Drogas e meio ambiente – uma combinação desastrosa

Tempo de leitura: 3 minutos

Um artigo científico publicado no The Guardian revelou que a cocaína, na concentração que é encontrada nos rios europeus, causa inchaço e disfunções nos músculos e torna as enguias da espécie Anguilla Anguilla (foto) animais hiperativos – o que poderia impedi-los de completar as migrações que fazem para se reproduzir.

Para se ter uma ideia do nível desta concentração, no trecho do rio Tâmisa que corta Londres, a concentração de benzoilecgonina (um resquício metabólico que sai na urina de quem consome cocaína) é de 17 bilionésimos de grama por litro de água. Uma análise feita no rio italiano Pó em 2005 revelou que ele dá vazão a 4 kg de cocaína diariamente.
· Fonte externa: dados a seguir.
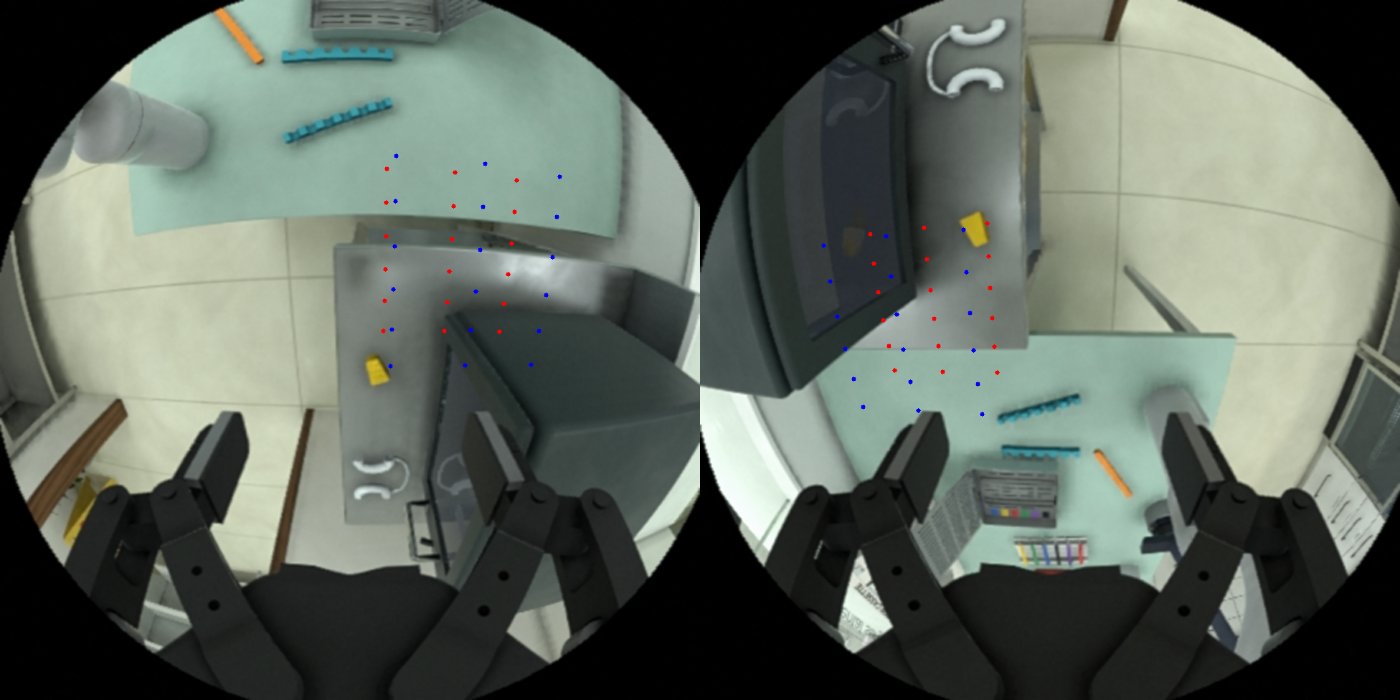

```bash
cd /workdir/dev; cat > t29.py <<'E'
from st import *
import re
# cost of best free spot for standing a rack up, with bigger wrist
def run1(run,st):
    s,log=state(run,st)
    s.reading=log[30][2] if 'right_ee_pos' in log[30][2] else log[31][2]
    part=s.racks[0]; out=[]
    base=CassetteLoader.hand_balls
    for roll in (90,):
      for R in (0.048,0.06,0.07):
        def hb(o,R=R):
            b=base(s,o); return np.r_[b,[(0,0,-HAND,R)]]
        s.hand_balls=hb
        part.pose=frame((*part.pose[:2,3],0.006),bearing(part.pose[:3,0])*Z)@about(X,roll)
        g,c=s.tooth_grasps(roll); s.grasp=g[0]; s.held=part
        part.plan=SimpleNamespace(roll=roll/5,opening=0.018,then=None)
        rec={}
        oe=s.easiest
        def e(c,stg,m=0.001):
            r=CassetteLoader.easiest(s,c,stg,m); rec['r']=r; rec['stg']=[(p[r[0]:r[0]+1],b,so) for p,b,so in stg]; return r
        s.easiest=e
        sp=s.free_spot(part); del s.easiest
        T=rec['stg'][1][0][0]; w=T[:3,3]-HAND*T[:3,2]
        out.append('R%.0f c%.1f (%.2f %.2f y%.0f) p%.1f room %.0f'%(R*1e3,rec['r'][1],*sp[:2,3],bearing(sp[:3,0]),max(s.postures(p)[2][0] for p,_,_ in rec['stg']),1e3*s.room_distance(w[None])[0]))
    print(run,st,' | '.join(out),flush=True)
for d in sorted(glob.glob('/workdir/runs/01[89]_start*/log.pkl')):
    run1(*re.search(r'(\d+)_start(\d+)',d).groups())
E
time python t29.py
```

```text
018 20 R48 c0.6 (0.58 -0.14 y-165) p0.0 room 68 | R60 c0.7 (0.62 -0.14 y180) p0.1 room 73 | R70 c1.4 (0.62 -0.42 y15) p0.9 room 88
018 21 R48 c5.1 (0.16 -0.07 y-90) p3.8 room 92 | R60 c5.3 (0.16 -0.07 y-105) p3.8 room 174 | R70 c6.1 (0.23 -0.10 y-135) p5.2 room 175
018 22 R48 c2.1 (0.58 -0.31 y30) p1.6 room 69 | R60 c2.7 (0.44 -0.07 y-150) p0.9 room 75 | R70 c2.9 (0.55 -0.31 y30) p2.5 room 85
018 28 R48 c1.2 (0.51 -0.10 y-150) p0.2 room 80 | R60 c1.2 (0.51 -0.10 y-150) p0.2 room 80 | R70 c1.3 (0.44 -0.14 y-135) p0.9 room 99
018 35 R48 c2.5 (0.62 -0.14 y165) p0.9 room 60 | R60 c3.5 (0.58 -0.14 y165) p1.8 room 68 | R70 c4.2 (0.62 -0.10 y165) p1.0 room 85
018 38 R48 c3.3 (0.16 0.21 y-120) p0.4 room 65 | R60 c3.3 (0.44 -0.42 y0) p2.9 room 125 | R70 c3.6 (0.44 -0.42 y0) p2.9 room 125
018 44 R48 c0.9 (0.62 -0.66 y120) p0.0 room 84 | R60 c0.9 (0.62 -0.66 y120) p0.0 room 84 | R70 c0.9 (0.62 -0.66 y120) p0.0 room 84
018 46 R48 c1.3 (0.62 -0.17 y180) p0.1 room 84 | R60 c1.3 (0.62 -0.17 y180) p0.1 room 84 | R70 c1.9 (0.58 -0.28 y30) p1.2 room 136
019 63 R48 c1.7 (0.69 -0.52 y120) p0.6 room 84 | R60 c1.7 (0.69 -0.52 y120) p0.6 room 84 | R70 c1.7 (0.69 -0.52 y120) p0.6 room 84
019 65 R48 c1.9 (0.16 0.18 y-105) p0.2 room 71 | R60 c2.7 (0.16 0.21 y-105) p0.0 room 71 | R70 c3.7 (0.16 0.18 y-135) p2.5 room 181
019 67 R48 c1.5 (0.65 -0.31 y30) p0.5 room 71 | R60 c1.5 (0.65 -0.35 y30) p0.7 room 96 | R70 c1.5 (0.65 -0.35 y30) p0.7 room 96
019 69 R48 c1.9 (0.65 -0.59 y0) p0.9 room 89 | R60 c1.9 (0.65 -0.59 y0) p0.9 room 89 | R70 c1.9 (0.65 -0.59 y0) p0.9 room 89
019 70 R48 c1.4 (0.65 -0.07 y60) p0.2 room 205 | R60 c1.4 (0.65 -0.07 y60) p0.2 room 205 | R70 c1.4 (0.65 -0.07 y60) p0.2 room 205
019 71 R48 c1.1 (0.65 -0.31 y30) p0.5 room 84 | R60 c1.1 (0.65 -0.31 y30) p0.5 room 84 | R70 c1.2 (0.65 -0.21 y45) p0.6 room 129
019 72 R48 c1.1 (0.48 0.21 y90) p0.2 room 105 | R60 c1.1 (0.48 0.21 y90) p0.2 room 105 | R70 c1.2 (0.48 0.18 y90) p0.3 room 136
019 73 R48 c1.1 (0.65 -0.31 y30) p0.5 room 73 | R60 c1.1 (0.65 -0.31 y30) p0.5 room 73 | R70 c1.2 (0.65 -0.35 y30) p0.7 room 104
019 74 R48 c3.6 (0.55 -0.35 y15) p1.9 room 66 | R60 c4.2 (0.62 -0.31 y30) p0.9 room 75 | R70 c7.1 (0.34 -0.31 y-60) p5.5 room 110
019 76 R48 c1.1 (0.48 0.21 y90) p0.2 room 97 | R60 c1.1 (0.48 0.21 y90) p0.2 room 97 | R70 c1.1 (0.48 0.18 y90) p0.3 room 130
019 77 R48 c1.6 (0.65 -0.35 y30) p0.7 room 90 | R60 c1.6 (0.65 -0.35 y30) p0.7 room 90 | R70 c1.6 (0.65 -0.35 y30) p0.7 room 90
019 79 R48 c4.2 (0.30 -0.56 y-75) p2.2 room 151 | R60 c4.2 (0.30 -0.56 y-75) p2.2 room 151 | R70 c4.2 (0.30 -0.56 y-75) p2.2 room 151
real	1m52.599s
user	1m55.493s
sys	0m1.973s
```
Anna Capaldo, pesquisadora da Universidade de Nápoles Federico II e que liderou o estudo, conta que as enguias testadas em laboratório foram colocadas em água com 20 bilionésimos de cocaína por litro – uma concentração residual condizente com a verificada em rios de verdade. Outras enguias, que serviram de referência, ficaram em água pura, sem contaminantes. Após 50 dias de exposição à droga, as narcóticas exibiram sintomas similares aos de uma condição chamada rabdomiólise, em que as fibras musculares se desintegram. Outro problema é que, graças ao aumento da concentração de cortisol, o hormônio do stress, elas pararam de acumular reservas de gordura – que são essenciais para suportar viagens aquáticas longas.

Apesar de qualquer peixe que esteja em risco por causa de contaminação seja motivo de preocupação, as enguias europeias são um caso especialmente delicado porque dependem da capacidade de nadar para fechar seu ciclo reprodutivo e perpetuar a espécie.

Os pesquisadores afirmam que ainda são necessários mais estudos para descobrir o quanto a cocaína realmente afeta as enguias em rios reais, fora do ambiente experimental – e por que a droga é tão nociva para o organismo desses animais em particular. As perspectivas, porém, não são animadoras.

Afinal, além de substâncias ilícitas, a água também tende a estar contaminada com pequenas concentrações de metais pesados, pesticidas e antibióticos.

Enquanto isso, o Departamento de Pesca e Vida Selvagem da Califórnia (EUA) recomendou a inclusão da Marta da Baía de Humboldt (Martes caurina humboldtensis), pequeno mamífero que habita o norte daquele estado e o sul do Oregon, na lista de animais ameaçados, medida vista como a última chance de salvação. O motivo? A indústria da maconha.

A produção de maconha explodiu a partir de 1996, com a liberação do uso medicinal da planta, e vem se intensificando com a liberação do uso recreativo e medicinal em outros estados. A principal produtora de cannabis dos EUA fica numa região conhecida como Triângulo Esmeralda, formado por três condados no norte do estado. É exatamente ali que estão 200 dos 400 indivíduos da espécie, cuja imagem ilustra este artigo.

Para o plantio da maconha, clareiras são abertas no meio das florestas, reduzindo ainda mais o habitat das Martas. A espécie está restrita agora a apenas 5% do território que historicamente ocupou. Apenas no condado de Humboldt a estimativa é que existam entre 4 mil e 15 mil plantações de cannabis em propriedades privadas e áreas públicas ou indígenas invadidas ilegalmente.

Para complicar ainda mais, alguns produtores fazem uso constante de rodenticidas anticoagulantes de forma a afastar ratos e outros roedores que causam prejuízo com a destruição dos sistemas de irrigação. Esses pesticidas altamente tóxicos são inseridos na cadeia alimentar, matando as pragas, mas afetando também seus predadores, como pássaros e mamíferos como a Marta.

Apesar de não existirem estudos específicos sobre a contaminação de martas, uma pesquisa recente sobre duas espécies de corujas, Strix occidentalis e Strix varia , mostraram que de todos os espécimes encontrados mortos, 70% e 40%, respectivamente, apresentavam sinais de contaminação. Entre pequenos mamíferos, 85% dos Pekania pennanti — um parente das Martas — encontrados mortos na Califórnia tinham vestígios de rodenticidas.